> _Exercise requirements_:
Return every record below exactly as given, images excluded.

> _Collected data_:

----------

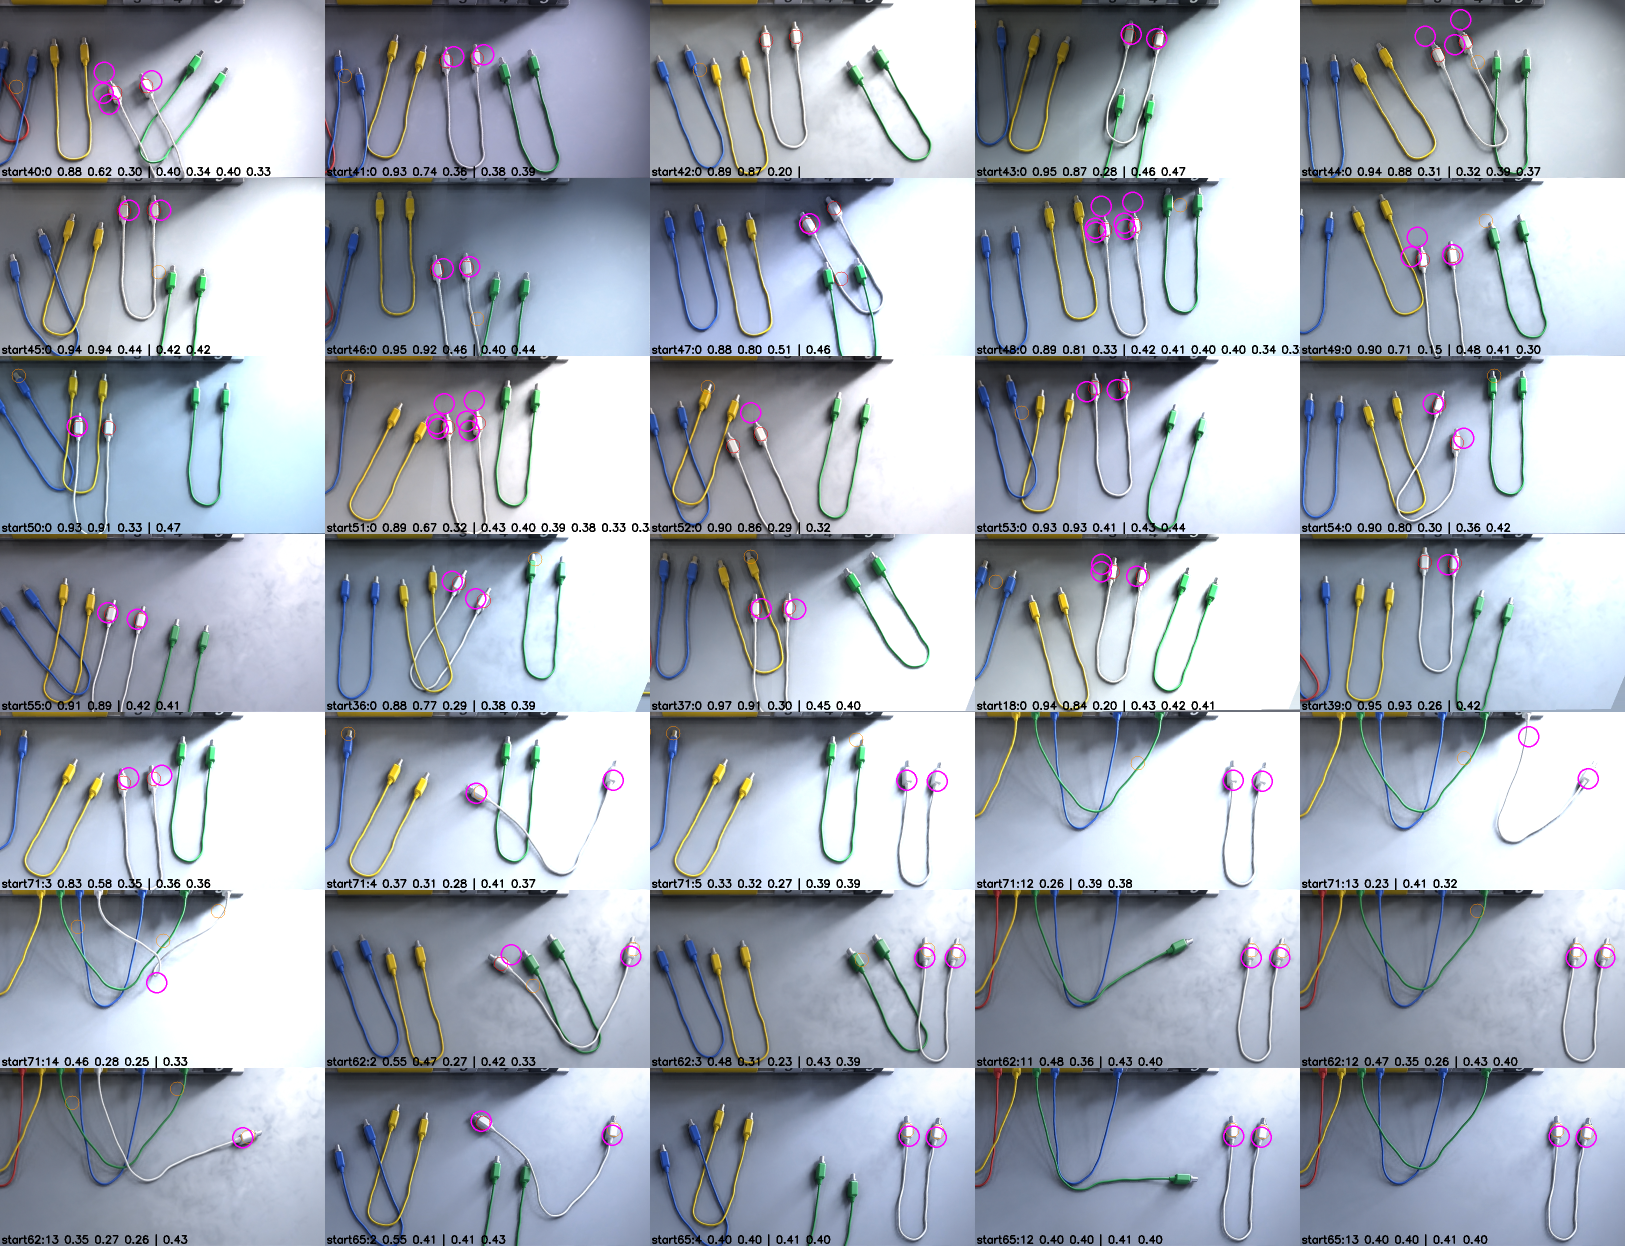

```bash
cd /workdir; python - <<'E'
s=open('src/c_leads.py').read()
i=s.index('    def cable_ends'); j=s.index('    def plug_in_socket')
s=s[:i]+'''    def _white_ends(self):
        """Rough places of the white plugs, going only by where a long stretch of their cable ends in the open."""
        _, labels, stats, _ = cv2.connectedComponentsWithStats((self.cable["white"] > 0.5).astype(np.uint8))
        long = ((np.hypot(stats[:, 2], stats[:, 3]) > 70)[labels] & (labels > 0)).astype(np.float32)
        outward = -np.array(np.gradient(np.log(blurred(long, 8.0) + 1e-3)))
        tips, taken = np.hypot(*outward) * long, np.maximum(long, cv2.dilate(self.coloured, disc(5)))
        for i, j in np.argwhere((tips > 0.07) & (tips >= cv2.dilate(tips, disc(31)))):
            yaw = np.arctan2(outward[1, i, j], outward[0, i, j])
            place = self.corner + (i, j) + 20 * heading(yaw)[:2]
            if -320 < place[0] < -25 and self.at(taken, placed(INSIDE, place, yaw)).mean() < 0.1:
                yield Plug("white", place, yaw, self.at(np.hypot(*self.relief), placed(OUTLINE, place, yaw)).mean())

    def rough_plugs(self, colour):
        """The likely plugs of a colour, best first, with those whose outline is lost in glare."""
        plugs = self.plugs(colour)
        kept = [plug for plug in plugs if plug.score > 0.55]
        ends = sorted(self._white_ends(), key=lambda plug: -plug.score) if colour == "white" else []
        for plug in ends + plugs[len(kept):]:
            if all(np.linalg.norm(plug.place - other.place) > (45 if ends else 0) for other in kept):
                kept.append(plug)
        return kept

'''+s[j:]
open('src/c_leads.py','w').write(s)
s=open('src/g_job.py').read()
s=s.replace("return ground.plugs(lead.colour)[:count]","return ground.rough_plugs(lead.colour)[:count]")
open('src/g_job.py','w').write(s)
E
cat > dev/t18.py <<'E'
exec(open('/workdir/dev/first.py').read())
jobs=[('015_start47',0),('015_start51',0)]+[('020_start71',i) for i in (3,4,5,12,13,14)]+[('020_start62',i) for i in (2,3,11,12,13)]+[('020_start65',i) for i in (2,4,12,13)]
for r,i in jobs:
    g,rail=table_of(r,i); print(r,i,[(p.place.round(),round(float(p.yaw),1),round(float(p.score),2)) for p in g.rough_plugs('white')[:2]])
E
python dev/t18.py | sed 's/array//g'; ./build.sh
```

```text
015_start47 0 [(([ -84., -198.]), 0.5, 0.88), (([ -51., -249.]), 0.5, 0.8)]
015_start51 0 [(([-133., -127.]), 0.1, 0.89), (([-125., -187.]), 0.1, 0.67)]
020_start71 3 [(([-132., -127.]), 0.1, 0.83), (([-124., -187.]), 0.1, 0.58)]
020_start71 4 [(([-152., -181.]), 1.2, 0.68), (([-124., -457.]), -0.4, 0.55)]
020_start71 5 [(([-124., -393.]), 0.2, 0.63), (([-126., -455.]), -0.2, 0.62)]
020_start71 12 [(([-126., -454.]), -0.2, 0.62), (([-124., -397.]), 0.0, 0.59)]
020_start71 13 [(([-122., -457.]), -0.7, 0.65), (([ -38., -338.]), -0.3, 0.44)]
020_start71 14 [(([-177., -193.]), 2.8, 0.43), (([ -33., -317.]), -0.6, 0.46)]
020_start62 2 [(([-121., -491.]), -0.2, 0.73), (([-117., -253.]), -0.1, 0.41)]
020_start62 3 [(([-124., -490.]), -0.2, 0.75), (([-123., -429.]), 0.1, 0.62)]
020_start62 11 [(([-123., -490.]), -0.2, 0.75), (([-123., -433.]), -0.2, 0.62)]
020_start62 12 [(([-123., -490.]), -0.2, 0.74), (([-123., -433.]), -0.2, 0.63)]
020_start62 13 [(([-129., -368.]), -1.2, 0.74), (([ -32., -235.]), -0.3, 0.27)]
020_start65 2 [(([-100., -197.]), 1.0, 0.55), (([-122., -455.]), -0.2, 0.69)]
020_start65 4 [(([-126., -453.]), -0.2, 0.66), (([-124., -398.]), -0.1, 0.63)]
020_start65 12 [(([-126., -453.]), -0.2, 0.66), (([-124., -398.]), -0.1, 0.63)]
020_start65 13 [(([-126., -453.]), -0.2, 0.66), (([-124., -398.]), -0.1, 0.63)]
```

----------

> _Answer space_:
```bash
cd /workdir; python - <<'E'
s=open('src/c_leads.py').read()
i=s.index('    def cable_ends'); j=s.index('    def plug_in_socket')
s=s[:i]+'''    def _white_ends(self):
        """Rough places of the white plugs, going only by where a long stretch of their cable ends in the open."""
        _, labels, stats, _ = cv2.connectedComponentsWithStats((self.cable["white"] > 0.5).astype(np.uint8))
        long = ((np.hypot(stats[:, 2], stats[:, 3]) > 70)[labels] & (labels > 0)).astype(np.float32)
        outward = -np.array(np.gradient(np.log(blurred(long, 8.0) + 1e-3)))
        tips, taken = np.hypot(*outward) * long, np.maximum(long, cv2.dilate(self.coloured, disc(5)))
        for i, j in np.argwhere((tips > 0.07) & (tips >= cv2.dilate(tips, disc(31)))):
            yaw = np.arctan2(outward[1, i, j], outward[0, i, j])
            place = self.corner + (i, j) + 20 * heading(yaw)[:2]
            if -320 < place[0] < -25 and self.at(taken, placed(INSIDE, place, yaw)).mean() < 0.1:
                yield Plug("white", place, yaw, self.at(np.hypot(*self.relief), placed(OUTLINE, place, yaw)).mean())

    def rough_plugs(self, colour):
        """The likely plugs of a colour, best first, with those whose outline is lost in glare."""
        plugs = self.plugs(colour)
        kept = [plug for plug in plugs if plug.score > 0.55]
        ends = sorted(self._white_ends(), key=lambda plug: -plug.score) if colour == "white" else []
        for plug in ends + plugs[len(kept):]:
            if all(np.linalg.norm(plug.place - other.place) > (45 if ends else 0) for other in kept):
                kept.append(plug)
        return kept

'''+s[j:]
open('src/c_leads.py','w').write(s)
s=open('src/g_job.py').read()
s=s.replace("return ground.plugs(lead.colour)[:count]","return ground.rough_plugs(lead.colour)[:count]")
open('src/g_job.py','w').write(s)
E
cat > dev/t18.py <<'E'
exec(open('/workdir/dev/first.py').read())
jobs=[('015_start47',0),('015_start51',0)]+[('020_start71',i) for i in (3,4,5,12,13,14)]+[('020_start62',i) for i in (2,3,11,12,13)]+[('020_start65',i) for i in (2,4,12,13)]
for r,i in jobs:
    g,rail=table_of(r,i); print(r,i,[(p.place.round(),round(float(p.yaw),1),round(float(p.score),2)) for p in g.rough_plugs('white')[:2]])
E
python dev/t18.py | sed 's/array//g'; ./build.sh
```

```text
015_start47 0 [(([ -84., -198.]), 0.5, 0.88), (([ -51., -249.]), 0.5, 0.8)]
015_start51 0 [(([-133., -127.]), 0.1, 0.89), (([-125., -187.]), 0.1, 0.67)]
020_start71 3 [(([-132., -127.]), 0.1, 0.83), (([-124., -187.]), 0.1, 0.58)]
020_start71 4 [(([-152., -181.]), 1.2, 0.68), (([-124., -457.]), -0.4, 0.55)]
020_start71 5 [(([-124., -393.]), 0.2, 0.63), (([-126., -455.]), -0.2, 0.62)]
020_start71 12 [(([-126., -454.]), -0.2, 0.62), (([-124., -397.]), 0.0, 0.59)]
020_start71 13 [(([-122., -457.]), -0.7, 0.65), (([ -38., -338.]), -0.3, 0.44)]
020_start71 14 [(([-177., -193.]), 2.8, 0.43), (([ -33., -317.]), -0.6, 0.46)]
020_start62 2 [(([-121., -491.]), -0.2, 0.73), (([-117., -253.]), -0.1, 0.41)]
020_start62 3 [(([-124., -490.]), -0.2, 0.75), (([-123., -429.]), 0.1, 0.62)]
020_start62 11 [(([-123., -490.]), -0.2, 0.75), (([-123., -433.]), -0.2, 0.62)]
020_start62 12 [(([-123., -490.]), -0.2, 0.74), (([-123., -433.]), -0.2, 0.63)]
020_start62 13 [(([-129., -368.]), -1.2, 0.74), (([ -32., -235.]), -0.3, 0.27)]
020_start65 2 [(([-100., -197.]), 1.0, 0.55), (([-122., -455.]), -0.2, 0.69)]
020_start65 4 [(([-126., -453.]), -0.2, 0.66), (([-124., -398.]), -0.1, 0.63)]
020_start65 12 [(([-126., -453.]), -0.2, 0.66), (([-124., -398.]), -0.1, 0.63)]
020_start65 13 [(([-126., -453.]), -0.2, 0.66), (([-124., -398.]), -0.1, 0.63)]
```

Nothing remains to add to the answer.